Além disso, jornalistas foram detidos, amordaçados e despidos, relatou a emissora “Al Jazeera” na segunda-feira.
A “Wafa” também confirmou famílias sitiadas pelos intensos bombardeios no bairro de Al Rimal e nas proximidades do hospital, e pelo menos 20 mortos no ataque com mísseis israelenses contra um edifício residencial a oeste da Cidade de Gaza, juntamente com um número indeterminado de mortes em ataques aéreos na área de Sidra, a leste da cidade.
Fontes palestinas e o governo do Hamas em Gaza também relataram ontem à noite um ataque com pelo menos 24 mortos e dezenas de feridos contra caminhões de entrega de ajuda perto da rotatória do Kuwait, onde pelo menos quatro episódios similares já ocorreram anteriormente, o pior deles conhecido como “O Massacre da Farinha”, com mais de 100 mortos, alguns deles por disparos israelenses em uma suposta debandada.

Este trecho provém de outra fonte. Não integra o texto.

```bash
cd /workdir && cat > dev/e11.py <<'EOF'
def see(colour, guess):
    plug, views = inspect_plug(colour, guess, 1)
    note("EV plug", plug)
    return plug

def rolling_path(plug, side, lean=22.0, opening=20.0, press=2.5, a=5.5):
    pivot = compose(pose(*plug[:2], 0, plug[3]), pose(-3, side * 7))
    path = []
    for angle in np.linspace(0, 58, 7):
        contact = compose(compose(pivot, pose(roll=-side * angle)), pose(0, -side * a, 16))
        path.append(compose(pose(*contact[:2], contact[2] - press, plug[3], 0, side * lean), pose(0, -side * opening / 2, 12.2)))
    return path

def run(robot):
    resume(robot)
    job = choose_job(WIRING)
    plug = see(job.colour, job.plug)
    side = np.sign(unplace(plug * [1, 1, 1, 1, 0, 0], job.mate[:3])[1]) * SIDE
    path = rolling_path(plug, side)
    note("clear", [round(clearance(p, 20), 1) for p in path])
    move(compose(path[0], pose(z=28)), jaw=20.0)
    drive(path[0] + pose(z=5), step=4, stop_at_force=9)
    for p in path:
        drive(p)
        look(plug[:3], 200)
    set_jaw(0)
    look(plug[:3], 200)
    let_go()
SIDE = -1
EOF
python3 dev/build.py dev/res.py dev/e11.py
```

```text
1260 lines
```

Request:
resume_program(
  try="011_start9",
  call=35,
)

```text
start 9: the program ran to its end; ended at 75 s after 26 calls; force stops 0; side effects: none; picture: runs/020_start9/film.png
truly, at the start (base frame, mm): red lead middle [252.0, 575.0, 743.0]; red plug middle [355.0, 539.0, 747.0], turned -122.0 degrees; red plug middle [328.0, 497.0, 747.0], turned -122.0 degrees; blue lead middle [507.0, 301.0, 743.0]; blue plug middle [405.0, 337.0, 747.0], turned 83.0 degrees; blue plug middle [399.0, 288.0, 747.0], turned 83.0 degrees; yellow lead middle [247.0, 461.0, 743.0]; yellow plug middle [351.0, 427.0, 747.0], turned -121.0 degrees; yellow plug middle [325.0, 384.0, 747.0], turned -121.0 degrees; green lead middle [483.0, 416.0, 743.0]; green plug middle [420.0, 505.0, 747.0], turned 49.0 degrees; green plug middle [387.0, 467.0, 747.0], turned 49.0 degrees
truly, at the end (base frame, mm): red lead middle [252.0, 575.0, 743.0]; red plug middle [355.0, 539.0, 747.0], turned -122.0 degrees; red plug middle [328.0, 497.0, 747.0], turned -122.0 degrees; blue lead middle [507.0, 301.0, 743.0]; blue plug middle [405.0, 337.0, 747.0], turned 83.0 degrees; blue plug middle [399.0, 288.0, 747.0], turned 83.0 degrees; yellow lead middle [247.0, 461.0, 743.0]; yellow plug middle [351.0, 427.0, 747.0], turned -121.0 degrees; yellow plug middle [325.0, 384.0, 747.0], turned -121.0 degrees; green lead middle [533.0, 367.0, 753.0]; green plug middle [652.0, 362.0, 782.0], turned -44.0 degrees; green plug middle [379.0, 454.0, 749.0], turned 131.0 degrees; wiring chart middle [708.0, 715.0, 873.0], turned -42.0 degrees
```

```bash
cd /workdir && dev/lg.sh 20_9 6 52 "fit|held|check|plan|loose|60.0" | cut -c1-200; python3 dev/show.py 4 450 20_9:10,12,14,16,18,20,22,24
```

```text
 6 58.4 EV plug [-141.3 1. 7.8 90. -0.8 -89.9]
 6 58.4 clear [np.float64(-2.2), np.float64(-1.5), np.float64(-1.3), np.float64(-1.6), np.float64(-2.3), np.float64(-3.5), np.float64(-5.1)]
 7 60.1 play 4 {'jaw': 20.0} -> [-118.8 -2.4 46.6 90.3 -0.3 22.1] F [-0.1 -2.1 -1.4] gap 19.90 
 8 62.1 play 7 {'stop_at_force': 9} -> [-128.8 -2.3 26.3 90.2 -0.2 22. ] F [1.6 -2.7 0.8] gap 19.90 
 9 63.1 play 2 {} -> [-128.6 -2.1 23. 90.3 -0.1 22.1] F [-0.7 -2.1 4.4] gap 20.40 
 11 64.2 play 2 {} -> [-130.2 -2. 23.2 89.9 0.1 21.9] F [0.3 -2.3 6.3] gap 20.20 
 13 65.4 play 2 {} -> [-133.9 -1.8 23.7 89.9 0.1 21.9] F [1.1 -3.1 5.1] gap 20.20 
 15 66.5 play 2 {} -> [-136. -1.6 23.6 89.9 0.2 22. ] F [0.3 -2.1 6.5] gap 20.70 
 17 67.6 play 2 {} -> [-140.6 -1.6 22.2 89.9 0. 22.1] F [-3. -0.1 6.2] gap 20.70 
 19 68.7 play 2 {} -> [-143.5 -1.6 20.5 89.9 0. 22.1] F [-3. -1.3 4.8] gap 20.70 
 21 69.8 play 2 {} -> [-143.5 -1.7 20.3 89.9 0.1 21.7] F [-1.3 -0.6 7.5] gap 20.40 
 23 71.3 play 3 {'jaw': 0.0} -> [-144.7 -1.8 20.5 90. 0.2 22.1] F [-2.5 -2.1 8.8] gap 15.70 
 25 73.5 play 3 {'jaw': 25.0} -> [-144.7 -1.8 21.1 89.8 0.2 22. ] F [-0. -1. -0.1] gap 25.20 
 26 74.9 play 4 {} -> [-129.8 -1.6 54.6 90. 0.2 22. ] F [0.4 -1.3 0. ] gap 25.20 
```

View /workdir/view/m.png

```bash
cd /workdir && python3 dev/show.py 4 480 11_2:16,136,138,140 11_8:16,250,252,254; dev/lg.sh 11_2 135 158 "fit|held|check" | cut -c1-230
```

“O criminoso exército de ocupação cometeu um massacre atroz e traiçoeiro contra os comitês de proteção popular, que foram formados através de uma iniciativa popular e nacional de voluntários para proteger os comboios de ajuda e distribuí-los em um sistema que garanta sua entrega segura e digna aos cidadãos da Faixa de Gaza”, denunciaram as facções palestinas no início da manhã de hoje, em um comunicado no Telegram.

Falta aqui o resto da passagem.